Clemson had scored 5.79 points per scoring opportunity, and the Irish defense obviously got off to a rough start with touchdowns on the first two Tiger possessions. But late in the game, the defense held strong in desperate times, allowing just three points on Clemsons' last four scoring opportunities. This included big stops after Prosise's fumble and Kizer's interception, both of which gave Deshaun Watson and company the ball on the ND 35 and ended with 0 points.

Turnovers

The fifth factor was really the difference in the game - hard to win on the road when you lose the turnover battle 4-1. According to Football Outsiders turnovers are worth an average of about five points, and that felt right on with this game.

Each Notre Dame giveaway featured its own unique brand of pain. The potential promise of turning things around in the second half ended in seconds with CJ Sanders kickoff return fumble - and caused by a kicker? The fumble on the next offensive play by CJ Prosise was another kick to optimism's groin, one that to the defense's credit they were able to withstand without giving up points. Both handed Clemson scoring opportunities when it wasn't even clear if Notre Dame could create one.

DeShone Kizer's interception was a case of locking in on a target and not seeing the whole field - something that was an issue through the game. Again it was another gift-wrapped scoring opportunity for Clemson that thankfully they couldn't take advantage of.

The Chris Brown fumble near the end zone changed the complexion of the game - who knows how things would have played out if Notre Dame is able to tie or is down two with two minutes to play and two timeouts. Could the final drive have been just to set up a Yoon field goal for the win? That would have been excruciating, but still more fun than losing. It also could have set up Clemson converting a first down for a win or driving for a winning kick, so who knows.

No time to feel sorry

This week will be a tough challenge  - after a disappointing finish in a monsoon Saturday night, the team needs to quickly regroup and prepare for the triple option (again). Navy is frustrating because no matter how good they are (and lately, they've usually been pretty good) Notre Dame never gets credit for beating the Middies.

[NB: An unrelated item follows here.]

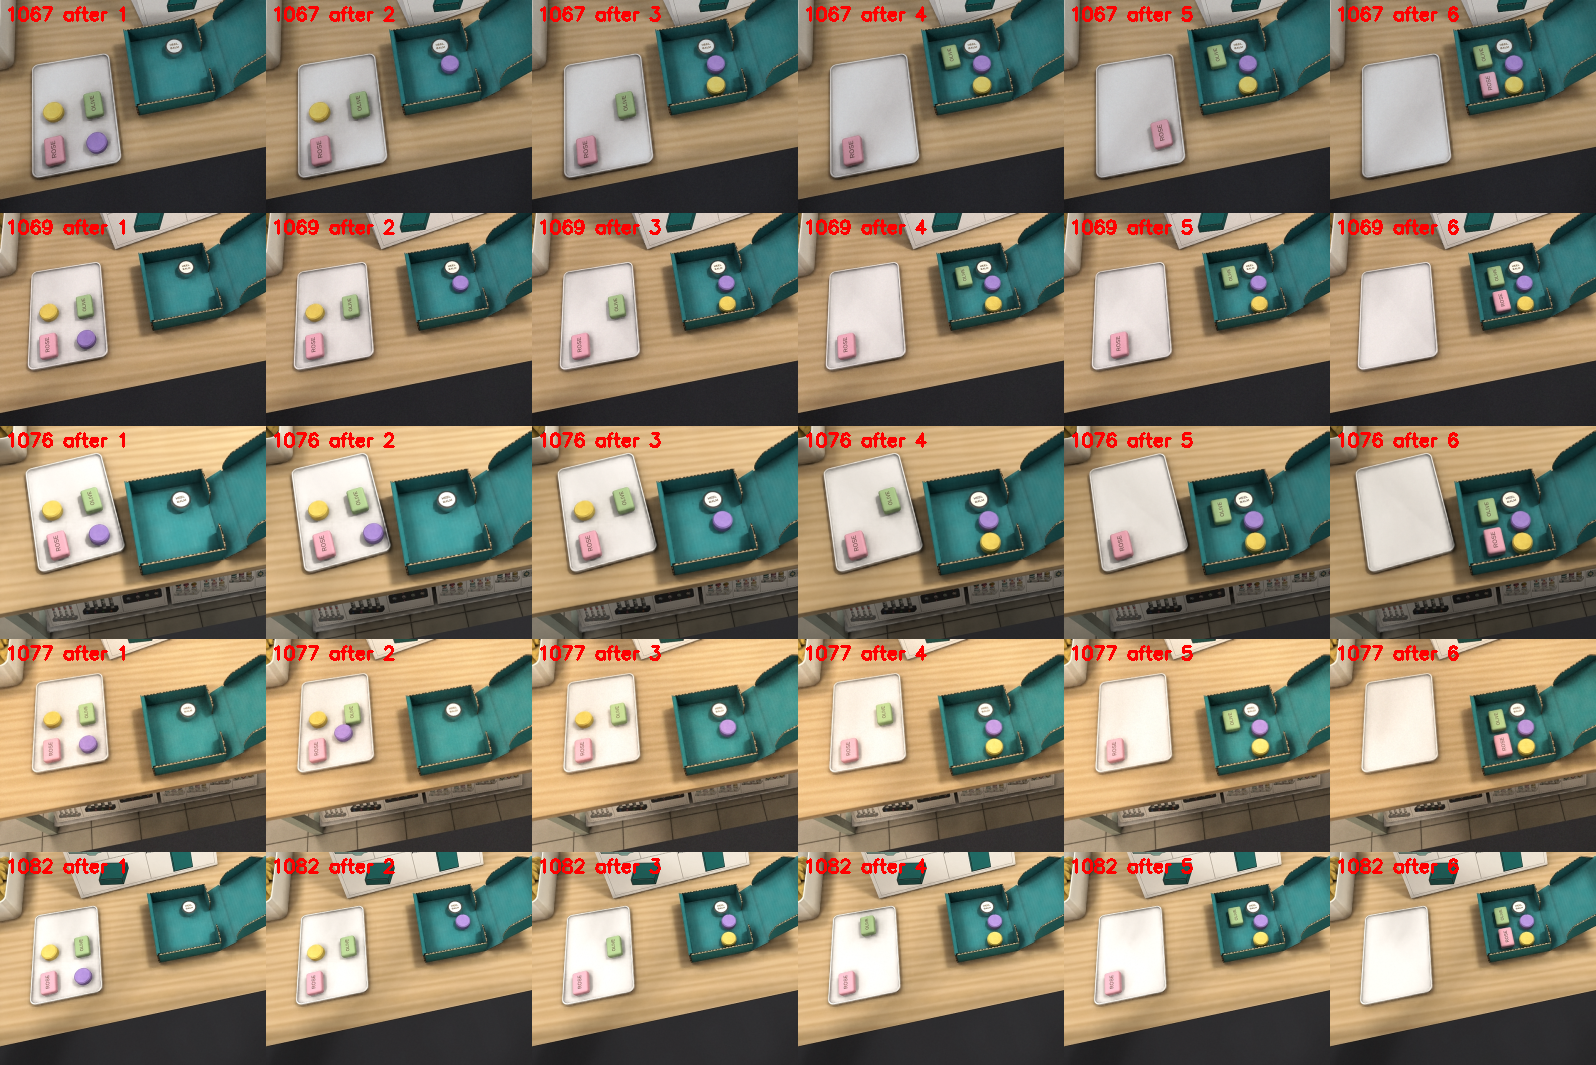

Before updates for Navy's win over Air Force (which will only improve their standing), the Midshipmen were 44th in F+ - just behind Boise State and Nebraska, just ahead of Cal and Texas Tech. The early lines (ND - 16.5) seem way too high in Notre Dame's favor.

Before last weekend Navy's stat profile looks about how you'd expect - a hyper-efficient offense (2nd nationally) that grinds teams down versus explosive plays (123rd). What's been impressive early this year is Navy's work dominating field position and defensively, where they've been textbook bend but don't break.  It's typically hard for Navy to get the athletes to cause havoc defensively, but they've adjusted by preventing big plays, and were 5th nationally defensively limiting explosive plays.

Three Big Questions for Navy:

  • Can the Irish defense carry over their success defending the triple option to another super-efficient attack led by 9th-year senior Keenan Reynolds (5 YPC) and fullback Chris Swain (6.1 YPC)?
  • Navy is tied for 3rd nationally with an average turnover margin of +2/game. Notre Dame is now tied for 91st. Can this please not be a thing again?
  • The Navy defense has let teams gain yardage but limited big plays and points off scoring opportunities - can the Irish offense break any long plays? If not, can they turn scoring chances into touchdowns instead of field goals or worse?